… Summertime Grilled Corn on the Cob … Anytime!
Are you sad to see summertime go because that means a wind-down to the grilling and barbecuing season and all those delicious foods that rock the epitome of summer? Me too!
Then it dawned on me … this type of thinking is just too limiting. We can have those delicious flavors, at least with our corn on the cob, even during those frozen tundra days of Minnesota winters (fortunately not here yet, but will be blowing in from the north in just a couple of months), or anywhere you happen to live.
This really is much too simple to call it a recipe, since there’s only one ingredient involved. So I’ll keep it in the recipe section, but I’m sharing it as a tip for you. Sound good?
Now I know what you might be thinking. Even if this process works, corn on the cob isn’t available all year round. Oh, but it is if you look in the frozen foods section of your favorite grocery store. Simply pick up a package of frozen cobs.
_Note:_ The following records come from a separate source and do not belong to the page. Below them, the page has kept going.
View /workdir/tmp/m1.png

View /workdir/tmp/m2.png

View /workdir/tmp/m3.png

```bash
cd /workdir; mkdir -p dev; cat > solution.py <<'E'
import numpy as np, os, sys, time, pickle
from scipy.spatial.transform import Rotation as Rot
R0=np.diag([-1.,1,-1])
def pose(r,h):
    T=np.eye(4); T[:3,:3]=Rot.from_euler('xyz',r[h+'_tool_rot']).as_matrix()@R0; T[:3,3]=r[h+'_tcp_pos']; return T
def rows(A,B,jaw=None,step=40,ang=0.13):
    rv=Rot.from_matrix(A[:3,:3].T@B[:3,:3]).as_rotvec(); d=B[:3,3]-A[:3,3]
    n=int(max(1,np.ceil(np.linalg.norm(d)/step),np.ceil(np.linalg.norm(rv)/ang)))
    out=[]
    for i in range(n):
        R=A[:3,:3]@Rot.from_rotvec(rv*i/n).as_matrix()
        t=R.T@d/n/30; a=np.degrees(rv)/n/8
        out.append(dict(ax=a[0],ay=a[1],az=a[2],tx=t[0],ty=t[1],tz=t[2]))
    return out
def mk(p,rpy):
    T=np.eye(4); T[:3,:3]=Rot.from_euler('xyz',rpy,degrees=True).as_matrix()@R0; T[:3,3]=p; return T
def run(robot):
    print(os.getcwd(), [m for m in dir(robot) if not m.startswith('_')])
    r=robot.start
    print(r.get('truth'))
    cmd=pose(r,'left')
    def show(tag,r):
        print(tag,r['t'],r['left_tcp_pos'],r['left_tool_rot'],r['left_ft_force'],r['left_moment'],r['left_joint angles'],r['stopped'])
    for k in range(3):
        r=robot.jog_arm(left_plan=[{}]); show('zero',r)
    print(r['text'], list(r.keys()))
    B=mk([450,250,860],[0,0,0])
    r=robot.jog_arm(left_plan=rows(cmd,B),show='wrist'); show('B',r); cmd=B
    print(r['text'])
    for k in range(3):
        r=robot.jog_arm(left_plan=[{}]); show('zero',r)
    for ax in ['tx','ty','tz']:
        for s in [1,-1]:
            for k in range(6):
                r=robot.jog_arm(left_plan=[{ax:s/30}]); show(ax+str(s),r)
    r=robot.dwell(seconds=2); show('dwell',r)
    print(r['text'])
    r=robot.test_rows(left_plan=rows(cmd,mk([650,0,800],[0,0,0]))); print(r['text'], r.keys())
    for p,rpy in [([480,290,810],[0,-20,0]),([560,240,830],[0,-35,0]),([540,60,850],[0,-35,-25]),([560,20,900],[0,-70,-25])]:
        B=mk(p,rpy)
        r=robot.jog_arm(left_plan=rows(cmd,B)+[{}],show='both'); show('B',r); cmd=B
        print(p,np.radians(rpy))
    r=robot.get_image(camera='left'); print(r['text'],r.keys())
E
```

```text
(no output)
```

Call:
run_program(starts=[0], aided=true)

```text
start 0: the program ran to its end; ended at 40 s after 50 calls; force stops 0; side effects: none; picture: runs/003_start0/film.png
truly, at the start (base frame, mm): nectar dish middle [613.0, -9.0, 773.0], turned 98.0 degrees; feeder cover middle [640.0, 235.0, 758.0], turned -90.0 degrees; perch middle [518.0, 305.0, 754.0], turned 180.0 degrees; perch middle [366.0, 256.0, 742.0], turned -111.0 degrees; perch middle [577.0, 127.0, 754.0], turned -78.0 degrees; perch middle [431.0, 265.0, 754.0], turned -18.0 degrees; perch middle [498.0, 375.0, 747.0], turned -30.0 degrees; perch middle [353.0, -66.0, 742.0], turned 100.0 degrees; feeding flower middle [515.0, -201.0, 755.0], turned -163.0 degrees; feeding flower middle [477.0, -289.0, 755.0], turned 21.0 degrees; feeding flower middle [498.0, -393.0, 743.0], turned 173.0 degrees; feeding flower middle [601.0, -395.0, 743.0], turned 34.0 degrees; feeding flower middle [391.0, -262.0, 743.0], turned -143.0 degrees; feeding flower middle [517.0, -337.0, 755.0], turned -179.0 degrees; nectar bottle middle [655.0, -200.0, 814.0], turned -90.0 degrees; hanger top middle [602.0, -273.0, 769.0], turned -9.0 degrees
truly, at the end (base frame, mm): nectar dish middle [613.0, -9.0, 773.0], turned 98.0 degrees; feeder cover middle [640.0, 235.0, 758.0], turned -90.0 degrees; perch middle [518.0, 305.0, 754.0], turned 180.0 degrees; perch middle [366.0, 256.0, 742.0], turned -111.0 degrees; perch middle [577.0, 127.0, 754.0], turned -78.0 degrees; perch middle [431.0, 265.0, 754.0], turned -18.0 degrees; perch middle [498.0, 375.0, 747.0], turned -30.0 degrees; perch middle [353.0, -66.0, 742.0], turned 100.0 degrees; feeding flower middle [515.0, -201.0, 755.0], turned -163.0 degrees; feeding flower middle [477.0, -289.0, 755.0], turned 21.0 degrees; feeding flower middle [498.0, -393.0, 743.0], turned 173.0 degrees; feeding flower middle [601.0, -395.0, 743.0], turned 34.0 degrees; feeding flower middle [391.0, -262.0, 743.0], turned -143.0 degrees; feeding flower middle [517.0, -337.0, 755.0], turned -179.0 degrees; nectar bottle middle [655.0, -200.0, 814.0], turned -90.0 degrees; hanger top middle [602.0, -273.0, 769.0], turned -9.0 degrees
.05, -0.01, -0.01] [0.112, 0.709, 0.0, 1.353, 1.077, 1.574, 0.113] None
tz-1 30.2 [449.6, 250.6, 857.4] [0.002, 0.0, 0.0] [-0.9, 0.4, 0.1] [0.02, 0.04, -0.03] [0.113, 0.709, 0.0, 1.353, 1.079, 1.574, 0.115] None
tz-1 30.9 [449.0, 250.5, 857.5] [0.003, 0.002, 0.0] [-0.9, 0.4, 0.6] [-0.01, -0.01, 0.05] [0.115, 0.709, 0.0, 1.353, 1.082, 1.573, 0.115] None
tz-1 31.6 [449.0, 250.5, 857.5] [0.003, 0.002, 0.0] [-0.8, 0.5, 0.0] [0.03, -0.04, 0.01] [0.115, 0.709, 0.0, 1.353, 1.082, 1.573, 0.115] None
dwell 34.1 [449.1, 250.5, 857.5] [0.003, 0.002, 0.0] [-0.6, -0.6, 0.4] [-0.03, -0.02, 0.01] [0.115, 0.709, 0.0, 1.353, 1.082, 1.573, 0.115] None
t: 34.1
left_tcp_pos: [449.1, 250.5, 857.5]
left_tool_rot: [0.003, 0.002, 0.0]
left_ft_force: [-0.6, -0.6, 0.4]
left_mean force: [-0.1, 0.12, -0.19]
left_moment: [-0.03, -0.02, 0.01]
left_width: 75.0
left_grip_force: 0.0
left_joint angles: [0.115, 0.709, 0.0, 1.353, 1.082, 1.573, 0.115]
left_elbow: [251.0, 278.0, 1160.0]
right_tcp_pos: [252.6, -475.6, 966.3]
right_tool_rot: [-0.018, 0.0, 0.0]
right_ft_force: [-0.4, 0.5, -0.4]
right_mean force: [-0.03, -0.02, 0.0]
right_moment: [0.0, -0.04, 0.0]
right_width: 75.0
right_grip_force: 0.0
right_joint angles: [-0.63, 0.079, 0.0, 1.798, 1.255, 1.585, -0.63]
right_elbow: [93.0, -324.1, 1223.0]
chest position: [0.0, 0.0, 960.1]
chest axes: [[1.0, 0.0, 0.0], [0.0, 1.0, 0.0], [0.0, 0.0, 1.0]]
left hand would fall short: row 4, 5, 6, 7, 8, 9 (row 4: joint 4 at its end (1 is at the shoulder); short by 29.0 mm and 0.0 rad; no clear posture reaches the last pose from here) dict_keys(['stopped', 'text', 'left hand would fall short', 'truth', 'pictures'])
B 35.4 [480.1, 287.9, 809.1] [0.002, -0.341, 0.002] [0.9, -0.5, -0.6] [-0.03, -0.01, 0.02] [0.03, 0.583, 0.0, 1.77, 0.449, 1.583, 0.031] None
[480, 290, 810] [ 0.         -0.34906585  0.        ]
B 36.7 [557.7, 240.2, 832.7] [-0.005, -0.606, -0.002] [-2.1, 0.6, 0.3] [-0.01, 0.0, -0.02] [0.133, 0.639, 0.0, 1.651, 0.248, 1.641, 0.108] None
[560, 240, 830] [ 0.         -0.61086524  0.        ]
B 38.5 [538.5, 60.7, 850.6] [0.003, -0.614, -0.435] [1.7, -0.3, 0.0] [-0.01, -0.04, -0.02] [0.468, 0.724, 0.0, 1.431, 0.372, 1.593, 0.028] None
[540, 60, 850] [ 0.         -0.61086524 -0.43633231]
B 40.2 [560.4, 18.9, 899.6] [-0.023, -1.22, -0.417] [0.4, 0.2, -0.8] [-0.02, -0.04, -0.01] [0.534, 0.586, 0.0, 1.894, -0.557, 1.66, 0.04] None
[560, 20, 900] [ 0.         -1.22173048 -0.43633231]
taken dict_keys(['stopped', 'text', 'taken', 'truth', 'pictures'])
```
I know, I know, it’s not farm-to-table fresh corn like we can get during the hot summer months, but it will work deliciously. Trust me. Stovetop Grilled Corn on the Cob will have you wanting to pull out the shorts and flip-flops and pop open a gluten-free beer. (Go ahead with the beer, but you may want to reconsider the summer wear depending on where you live.)
Whether you’re using fresh corn on the cob, or frozen that’s been thawed in the fridge, make sure the cobs are clean and washed. Wrap each plain cob in foil, no seasonings or fats (leave those for embellishing your corn after it’s cooked). Be sure to seal the ends of the foil tightly.
Place the foil-wrapped corn on the cob over an open flame on a gas stove, or directly onto your electric stove’s burners (these should be set to low-medium). Cook for about 8-10 minutes, turning the cobs every 2 minutes or so. You’ll hear sizzling and popping … That’s a good thing!
Open a pouch carefully (because the escaping HOT steam can burn you) to check for signs of grilling – those lovely blackened marks is what you want to see. Reseal if parts of the cob need more time, or remove from foil, dress with your favorite seasonings, and serve hot.
Whether you like to eat grilled corn on the cob, still on the cob, or you like to cut off the grilled kernels and add them to soup or chili, mix them into a one-dish meal, or toss sliced rows of them in a salad, these little niblets are sweet, tender, and have a roasted and richer corn flavor. I love how they “pop” and give a little burst of juicy goodness when you bite into them.
See, so simple it’s ridiculous. And, oh, such a delicious and naturally gluten-free, dairy-free grilled veggie side dish. Stovetop Grilled Corn on the Cob … it’s a good thing!
Stovetop Grilled Corn on the Cob
Ingredients
- 1 ear of corn on the cob per person
Directions
- Clean and wash corn cobs. Wrap each plain cob in foil, no seasonings or fats (leave those for embellishing your corn after it’s cooked). Be sure to seal the ends of the foil tightly.
- Place the foil-wrapped corn on the cob over an open flame on a gas stove, or directly onto your electric stove’s burners (these should be set to low-medium). Cook for about 8-10 minutes, turning the cobs every 2 minutes or so. You’ll hear sizzling and popping … That’s a good thing!
- Open a pouch (carefully because the escaping HOT steam can burn you) to check for signs of grilling – those lovely blackened marks is what you want to see. Reseal if parts of the cob need more time, or remove from foil, dress with your favorite seasonings, and serve hot.
Are you a corn on the cob lover? How do you like to cook and embellish your corn on the cob?